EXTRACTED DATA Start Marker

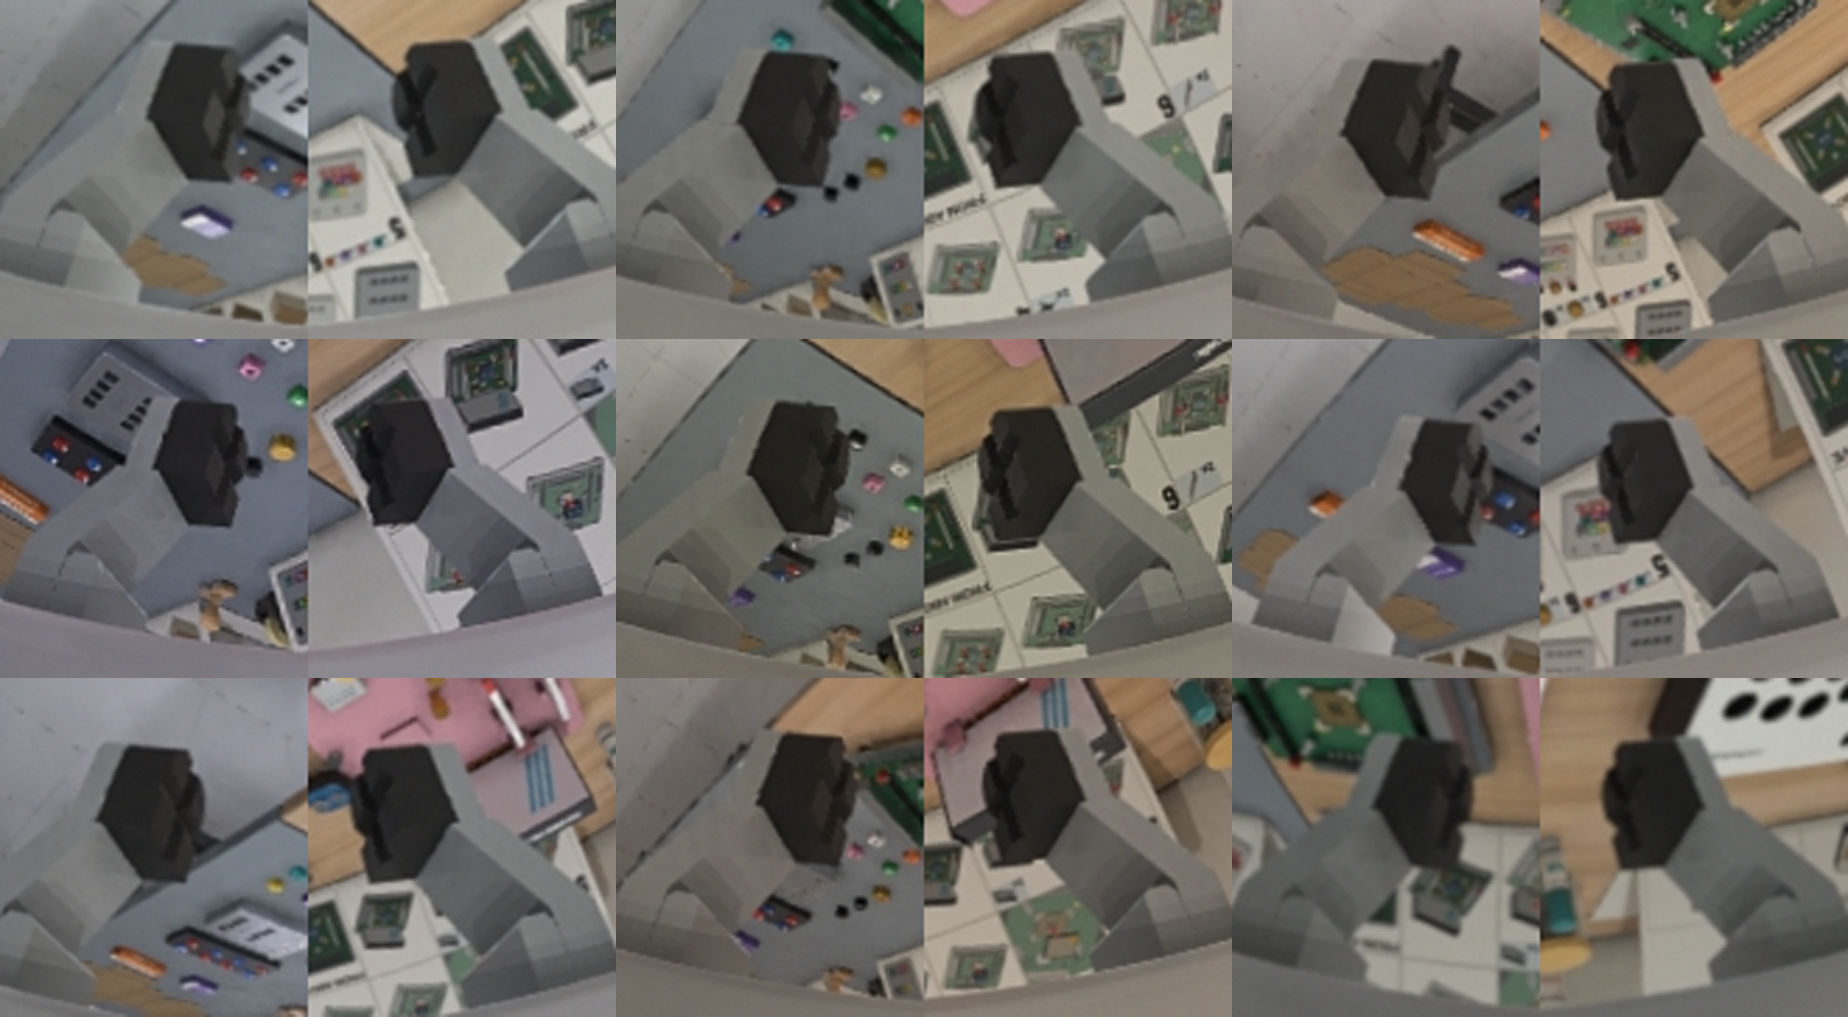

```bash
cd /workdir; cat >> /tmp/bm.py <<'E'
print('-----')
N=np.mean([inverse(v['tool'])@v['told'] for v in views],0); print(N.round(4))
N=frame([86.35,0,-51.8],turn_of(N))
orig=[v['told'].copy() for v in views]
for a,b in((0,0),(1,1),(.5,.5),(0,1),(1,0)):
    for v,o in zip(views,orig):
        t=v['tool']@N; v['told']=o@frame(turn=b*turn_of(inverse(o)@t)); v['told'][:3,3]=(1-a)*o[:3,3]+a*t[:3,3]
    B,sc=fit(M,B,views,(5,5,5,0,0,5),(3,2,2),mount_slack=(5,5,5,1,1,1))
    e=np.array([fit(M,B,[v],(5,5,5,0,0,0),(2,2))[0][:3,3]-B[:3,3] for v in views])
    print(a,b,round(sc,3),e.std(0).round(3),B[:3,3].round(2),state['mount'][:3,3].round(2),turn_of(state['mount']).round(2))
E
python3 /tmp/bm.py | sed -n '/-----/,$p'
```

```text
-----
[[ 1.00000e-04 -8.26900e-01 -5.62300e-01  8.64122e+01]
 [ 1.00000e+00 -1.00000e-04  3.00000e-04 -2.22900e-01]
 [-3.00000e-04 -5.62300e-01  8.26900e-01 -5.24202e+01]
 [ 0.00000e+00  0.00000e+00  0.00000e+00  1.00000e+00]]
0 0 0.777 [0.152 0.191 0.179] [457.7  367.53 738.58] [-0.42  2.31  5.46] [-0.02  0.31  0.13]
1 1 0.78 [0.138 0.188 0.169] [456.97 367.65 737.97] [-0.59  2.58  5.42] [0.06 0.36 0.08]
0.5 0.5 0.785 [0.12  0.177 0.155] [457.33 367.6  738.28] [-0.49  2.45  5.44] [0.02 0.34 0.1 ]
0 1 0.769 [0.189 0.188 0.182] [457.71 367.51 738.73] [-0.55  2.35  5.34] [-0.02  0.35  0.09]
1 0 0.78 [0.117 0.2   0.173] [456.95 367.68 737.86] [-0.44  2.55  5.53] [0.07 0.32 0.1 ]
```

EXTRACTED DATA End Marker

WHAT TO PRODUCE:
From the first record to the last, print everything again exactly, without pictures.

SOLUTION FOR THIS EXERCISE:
```bash
cd /workdir; cat >> /tmp/bm.py <<'E'
print('-----')
N=np.mean([inverse(v['tool'])@v['told'] for v in views],0); print(N.round(4))
N=frame([86.35,0,-51.8],turn_of(N))
orig=[v['told'].copy() for v in views]
for a,b in((0,0),(1,1),(.5,.5),(0,1),(1,0)):
    for v,o in zip(views,orig):
        t=v['tool']@N; v['told']=o@frame(turn=b*turn_of(inverse(o)@t)); v['told'][:3,3]=(1-a)*o[:3,3]+a*t[:3,3]
    B,sc=fit(M,B,views,(5,5,5,0,0,5),(3,2,2),mount_slack=(5,5,5,1,1,1))
    e=np.array([fit(M,B,[v],(5,5,5,0,0,0),(2,2))[0][:3,3]-B[:3,3] for v in views])
    print(a,b,round(sc,3),e.std(0).round(3),B[:3,3].round(2),state['mount'][:3,3].round(2),turn_of(state['mount']).round(2))
E
python3 /tmp/bm.py | sed -n '/-----/,$p'
```

```text
-----
[[ 1.00000e-04 -8.26900e-01 -5.62300e-01  8.64122e+01]
 [ 1.00000e+00 -1.00000e-04  3.00000e-04 -2.22900e-01]
 [-3.00000e-04 -5.62300e-01  8.26900e-01 -5.24202e+01]
 [ 0.00000e+00  0.00000e+00  0.00000e+00  1.00000e+00]]
0 0 0.777 [0.152 0.191 0.179] [457.7  367.53 738.58] [-0.42  2.31  5.46] [-0.02  0.31  0.13]
1 1 0.78 [0.138 0.188 0.169] [456.97 367.65 737.97] [-0.59  2.58  5.42] [0.06 0.36 0.08]
0.5 0.5 0.785 [0.12  0.177 0.155] [457.33 367.6  738.28] [-0.49  2.45  5.44] [0.02 0.34 0.1 ]
0 1 0.769 [0.189 0.188 0.182] [457.71 367.51 738.73] [-0.55  2.35  5.34] [-0.02  0.35  0.09]
1 0 0.78 [0.117 0.2   0.173] [456.95 367.68 737.86] [-0.44  2.55  5.53] [0.07 0.32 0.1 ]
```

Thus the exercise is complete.